This paper examines pregnancy as a powerful stage in a Cameroonian woman’s lifecycle. Whereas anthropologists and social scientists have investigated women’s traditional roles, few have discussed pregnancy as a powerful stage in the life of a woman. While this paper locates women and motherhood as focal points in Moghamo belief system, it also critically examines political and economic changes and their impact on women’s lives, health and wellbeing and their fears regarding infertility. Within this context, pregnancy becomes a metaphor of life, and in/fertility as a tool to reveal the dynamics of gender inequality and notions of success or failure for both women and men.

Designing Research, Emerging Herstories and
The Politics of Knowledge (Biographical) Production on Cameroon, West Africa

by

Bridget A. Teboh

This paper explores life histories and the biography as important sources for the reconstruction of African history. By focusing on the life of one woman [Esther Dassi], the first woman ever to become Mayor of Batibo in 2002, this paper not only chronicles her journey-alongside the nation-state of Cameroon-towards multi-party democracy, gender equity, health care, political participation, but also elucidates the changing historical role of women. Using data from recent research, it raises general questions about the historical production of knowledge and the representation of the other. This paper also examines the process of selection of the ‘subject,’ data collection and interviews, and writing process. Through her story I explore the contours of production of the biography , examine my positionality and highlight challenges that I face as an African woman doing research on women in Africa.   Why a biography? Although biographies have increased elsewhere in Africa, in Cameroon, they are still taking baby steps. Yet, not only does biography help to recuperate and celebrate women, to restore them to history, it continues to offer a valuable space for feminist historical scholarship. The implications for theoretical and methodological issues that transcend the field of History, cutting across the disciplinary boundaries of African Studies, women’s history and gender studies are enormous!

 

Archiving the Popobawa:
The Circulation of Sexual Knowledge through a Coastal Tanzania Urban Legend

by

Katrina Daly Thompson

Since the mid-1960s, the urban legend of the popobawa (‘bat-wing’ in Swahili) has circulated on the coast and islands of Tanzania. The popobawa, a giant bat-like creature, is said to break into people’s homes at night, paralyzing men and raping them. After he rapes a man, the popobawa tells him, “You must tell ten people what I have done to you or I will make you my wife.” Men use storytelling, as well as cell phones, text messages, and radio broadcasts to spread the word that they have been sodomized. Other versions of this story circulate in print and illustrations in Tanzanian popular magazines, including some that feature attacks on women. The popobawa has received limited attention from scholars, with the exception of anthropologist David Parkin (2004; 2006). My work extends the existing research through a comparative approach with a focus on discourse.

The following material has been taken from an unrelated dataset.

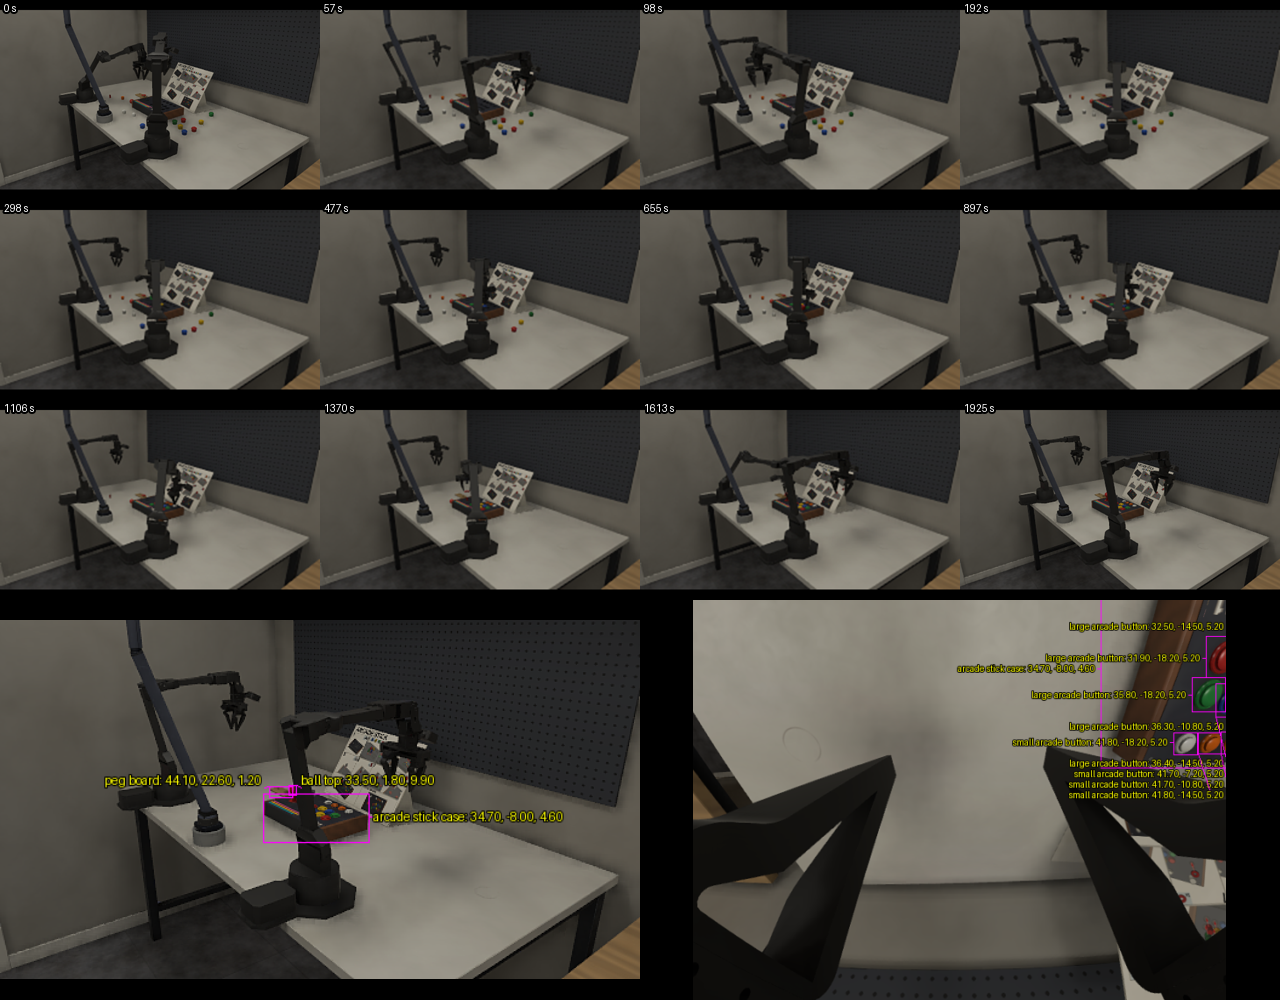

The legend was first documented in Pemba in 1965, a year after the ethnic massacres that led up to Zanzibari independence, and recurred there in 1995 in the period leading up to multi-party elections. Journalists also reported popobawa attacks in 2000, when they were again linked with elections. In 2001 and 2007, the story circulated again, however this time seemingly without a political explanation. Might the reasons for telling popobawa stories, and even the stories themselves, have changed since the periods of political change that were first documented? My preliminary analysis of data collected in Unguja and Dare es Salaam focuses on the circulation of popobawa stories: the instruction that ‘victims’ must spread the legend, and the various means they choose to do so. Those who say they have been attacked by the popobawa are not only victims but also discursive agents who choose to tell their stories despite risk of great shame. Although the legend is not strictly urban and shares with traditional oral stories a supernatural theme, its concern with non-traditional sexuality aligns it with the urban legend genre.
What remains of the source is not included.